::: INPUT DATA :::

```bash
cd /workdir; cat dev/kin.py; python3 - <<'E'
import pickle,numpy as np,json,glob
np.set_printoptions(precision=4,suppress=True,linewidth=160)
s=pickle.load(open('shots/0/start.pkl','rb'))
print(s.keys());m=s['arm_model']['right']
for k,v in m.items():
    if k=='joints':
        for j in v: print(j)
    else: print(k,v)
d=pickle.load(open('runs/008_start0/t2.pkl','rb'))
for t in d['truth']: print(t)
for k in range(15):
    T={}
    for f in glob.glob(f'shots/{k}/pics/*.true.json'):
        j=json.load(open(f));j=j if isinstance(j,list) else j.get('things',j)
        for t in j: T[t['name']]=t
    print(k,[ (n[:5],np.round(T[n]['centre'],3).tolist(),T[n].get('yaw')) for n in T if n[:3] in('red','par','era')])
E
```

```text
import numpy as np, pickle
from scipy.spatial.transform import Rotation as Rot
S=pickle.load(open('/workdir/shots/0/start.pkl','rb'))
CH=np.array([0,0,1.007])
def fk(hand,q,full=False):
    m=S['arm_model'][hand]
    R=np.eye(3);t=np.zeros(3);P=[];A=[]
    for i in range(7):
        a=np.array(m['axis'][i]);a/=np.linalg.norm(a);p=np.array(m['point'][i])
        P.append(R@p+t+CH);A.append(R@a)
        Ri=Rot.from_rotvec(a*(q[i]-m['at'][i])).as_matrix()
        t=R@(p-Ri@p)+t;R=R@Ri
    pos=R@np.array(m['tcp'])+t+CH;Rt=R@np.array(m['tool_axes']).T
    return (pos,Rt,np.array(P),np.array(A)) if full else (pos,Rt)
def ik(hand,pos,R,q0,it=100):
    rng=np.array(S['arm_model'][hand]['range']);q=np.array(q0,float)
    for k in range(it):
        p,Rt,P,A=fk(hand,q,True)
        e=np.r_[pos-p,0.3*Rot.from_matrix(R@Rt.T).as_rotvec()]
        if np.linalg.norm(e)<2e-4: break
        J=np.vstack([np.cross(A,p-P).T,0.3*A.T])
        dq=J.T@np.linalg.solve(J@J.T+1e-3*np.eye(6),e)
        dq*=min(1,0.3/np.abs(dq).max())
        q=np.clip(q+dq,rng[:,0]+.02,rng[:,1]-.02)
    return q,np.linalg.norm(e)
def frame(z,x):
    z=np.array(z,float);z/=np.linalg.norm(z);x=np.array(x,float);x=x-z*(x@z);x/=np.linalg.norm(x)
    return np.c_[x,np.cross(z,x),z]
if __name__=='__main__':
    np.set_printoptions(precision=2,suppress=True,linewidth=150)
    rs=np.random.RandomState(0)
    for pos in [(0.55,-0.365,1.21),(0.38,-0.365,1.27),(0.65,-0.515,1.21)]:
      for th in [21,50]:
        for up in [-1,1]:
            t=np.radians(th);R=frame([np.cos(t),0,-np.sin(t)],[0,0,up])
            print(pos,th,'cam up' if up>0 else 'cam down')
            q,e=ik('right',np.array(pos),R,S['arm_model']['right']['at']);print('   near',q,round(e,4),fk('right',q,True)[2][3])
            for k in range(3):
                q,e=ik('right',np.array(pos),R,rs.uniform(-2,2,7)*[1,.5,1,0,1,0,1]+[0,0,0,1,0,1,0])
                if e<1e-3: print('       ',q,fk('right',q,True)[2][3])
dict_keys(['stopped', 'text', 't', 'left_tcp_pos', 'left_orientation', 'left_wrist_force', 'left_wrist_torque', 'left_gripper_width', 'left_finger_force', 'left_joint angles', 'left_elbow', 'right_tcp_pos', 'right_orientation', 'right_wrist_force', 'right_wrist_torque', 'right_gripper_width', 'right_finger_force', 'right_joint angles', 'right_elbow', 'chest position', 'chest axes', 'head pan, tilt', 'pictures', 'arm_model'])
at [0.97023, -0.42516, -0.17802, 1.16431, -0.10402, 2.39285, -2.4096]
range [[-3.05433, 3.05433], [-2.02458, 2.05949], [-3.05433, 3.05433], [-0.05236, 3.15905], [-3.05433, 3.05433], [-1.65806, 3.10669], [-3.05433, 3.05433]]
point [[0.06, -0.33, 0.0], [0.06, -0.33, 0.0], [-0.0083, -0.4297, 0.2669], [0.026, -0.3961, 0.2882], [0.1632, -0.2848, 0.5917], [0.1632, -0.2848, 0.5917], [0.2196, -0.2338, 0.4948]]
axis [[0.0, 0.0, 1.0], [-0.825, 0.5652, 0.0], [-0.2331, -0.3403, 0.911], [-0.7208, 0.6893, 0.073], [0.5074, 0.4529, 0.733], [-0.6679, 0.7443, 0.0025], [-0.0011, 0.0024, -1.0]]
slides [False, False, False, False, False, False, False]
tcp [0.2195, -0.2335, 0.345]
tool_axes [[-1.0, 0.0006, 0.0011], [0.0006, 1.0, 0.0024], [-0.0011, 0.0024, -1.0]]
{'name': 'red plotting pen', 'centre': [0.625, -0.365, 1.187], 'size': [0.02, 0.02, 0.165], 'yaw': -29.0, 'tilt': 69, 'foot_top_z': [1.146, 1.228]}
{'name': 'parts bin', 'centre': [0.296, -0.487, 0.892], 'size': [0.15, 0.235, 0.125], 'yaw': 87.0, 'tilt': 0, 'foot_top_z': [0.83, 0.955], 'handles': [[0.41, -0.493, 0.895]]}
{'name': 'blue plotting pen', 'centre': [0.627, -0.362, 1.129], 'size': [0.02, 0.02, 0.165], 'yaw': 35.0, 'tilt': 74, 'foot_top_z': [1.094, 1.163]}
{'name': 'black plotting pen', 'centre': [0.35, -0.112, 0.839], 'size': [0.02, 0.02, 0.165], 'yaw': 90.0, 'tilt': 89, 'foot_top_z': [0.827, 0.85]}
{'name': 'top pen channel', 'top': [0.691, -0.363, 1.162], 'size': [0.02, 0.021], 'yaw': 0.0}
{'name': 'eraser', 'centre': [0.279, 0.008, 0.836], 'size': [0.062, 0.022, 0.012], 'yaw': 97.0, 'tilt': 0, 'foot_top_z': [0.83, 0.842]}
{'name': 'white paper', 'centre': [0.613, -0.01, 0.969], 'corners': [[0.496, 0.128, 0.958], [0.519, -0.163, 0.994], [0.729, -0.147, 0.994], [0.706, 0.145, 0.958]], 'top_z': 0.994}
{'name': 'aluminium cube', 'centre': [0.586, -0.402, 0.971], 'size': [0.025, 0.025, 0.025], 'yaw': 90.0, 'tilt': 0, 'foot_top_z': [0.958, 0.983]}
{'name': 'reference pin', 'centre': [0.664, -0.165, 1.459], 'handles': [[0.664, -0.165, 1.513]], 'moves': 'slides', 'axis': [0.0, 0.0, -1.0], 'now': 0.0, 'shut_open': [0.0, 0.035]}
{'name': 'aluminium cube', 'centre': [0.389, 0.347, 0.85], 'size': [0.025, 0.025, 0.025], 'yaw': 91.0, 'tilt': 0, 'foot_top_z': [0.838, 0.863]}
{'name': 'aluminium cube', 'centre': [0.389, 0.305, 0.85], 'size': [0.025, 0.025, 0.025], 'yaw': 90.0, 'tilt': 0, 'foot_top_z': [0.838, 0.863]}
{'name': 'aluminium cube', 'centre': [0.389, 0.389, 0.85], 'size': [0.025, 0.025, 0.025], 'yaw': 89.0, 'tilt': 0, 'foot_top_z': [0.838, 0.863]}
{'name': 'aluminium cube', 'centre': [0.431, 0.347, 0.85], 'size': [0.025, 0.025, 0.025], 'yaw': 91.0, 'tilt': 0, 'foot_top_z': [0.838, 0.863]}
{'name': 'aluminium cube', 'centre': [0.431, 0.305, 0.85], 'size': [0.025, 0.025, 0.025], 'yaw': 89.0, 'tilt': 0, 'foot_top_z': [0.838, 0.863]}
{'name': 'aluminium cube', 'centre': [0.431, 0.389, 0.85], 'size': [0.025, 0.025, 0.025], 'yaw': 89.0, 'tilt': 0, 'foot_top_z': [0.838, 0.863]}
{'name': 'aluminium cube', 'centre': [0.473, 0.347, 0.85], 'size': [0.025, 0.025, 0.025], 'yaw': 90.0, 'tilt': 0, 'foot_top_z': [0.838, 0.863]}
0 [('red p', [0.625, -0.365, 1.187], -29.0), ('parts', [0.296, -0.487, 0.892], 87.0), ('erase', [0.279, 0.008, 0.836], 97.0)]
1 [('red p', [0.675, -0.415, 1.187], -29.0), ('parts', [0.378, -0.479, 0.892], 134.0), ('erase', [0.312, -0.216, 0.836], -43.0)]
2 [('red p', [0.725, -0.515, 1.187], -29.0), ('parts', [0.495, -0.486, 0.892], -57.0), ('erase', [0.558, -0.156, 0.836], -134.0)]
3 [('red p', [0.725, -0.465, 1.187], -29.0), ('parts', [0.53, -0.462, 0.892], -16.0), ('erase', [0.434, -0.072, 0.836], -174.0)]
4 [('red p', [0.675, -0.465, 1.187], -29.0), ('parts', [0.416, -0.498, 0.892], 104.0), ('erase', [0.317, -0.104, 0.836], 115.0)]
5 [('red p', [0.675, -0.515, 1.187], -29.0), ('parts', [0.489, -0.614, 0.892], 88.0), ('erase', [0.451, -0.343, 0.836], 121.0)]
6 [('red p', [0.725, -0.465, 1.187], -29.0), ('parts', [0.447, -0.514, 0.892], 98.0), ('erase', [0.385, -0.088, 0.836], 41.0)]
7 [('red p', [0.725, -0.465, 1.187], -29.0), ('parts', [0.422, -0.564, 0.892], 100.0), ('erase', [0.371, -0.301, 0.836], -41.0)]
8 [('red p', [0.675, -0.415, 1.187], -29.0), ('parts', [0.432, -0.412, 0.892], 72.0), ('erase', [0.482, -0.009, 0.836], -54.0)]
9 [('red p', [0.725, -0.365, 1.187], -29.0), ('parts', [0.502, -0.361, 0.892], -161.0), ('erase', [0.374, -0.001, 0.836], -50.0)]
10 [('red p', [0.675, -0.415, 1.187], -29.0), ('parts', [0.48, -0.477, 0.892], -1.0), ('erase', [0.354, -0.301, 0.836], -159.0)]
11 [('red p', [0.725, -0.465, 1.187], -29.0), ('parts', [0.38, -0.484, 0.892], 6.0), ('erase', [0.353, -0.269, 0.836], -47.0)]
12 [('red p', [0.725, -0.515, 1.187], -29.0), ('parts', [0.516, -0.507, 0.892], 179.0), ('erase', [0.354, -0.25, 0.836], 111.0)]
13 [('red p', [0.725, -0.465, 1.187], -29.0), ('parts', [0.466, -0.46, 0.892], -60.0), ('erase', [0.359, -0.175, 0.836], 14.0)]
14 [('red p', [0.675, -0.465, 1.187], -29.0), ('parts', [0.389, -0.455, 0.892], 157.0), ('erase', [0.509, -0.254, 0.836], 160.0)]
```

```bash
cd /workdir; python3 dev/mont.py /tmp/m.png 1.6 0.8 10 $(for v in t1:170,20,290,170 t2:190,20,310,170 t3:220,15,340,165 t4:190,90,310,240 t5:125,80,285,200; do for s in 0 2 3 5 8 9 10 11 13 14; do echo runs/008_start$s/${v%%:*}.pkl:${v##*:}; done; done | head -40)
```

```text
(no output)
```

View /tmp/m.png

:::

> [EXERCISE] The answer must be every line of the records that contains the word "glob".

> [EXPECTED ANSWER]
import pickle,numpy as np,json,glob
    for f in glob.glob(f'shots/{k}/pics/*.true.json'):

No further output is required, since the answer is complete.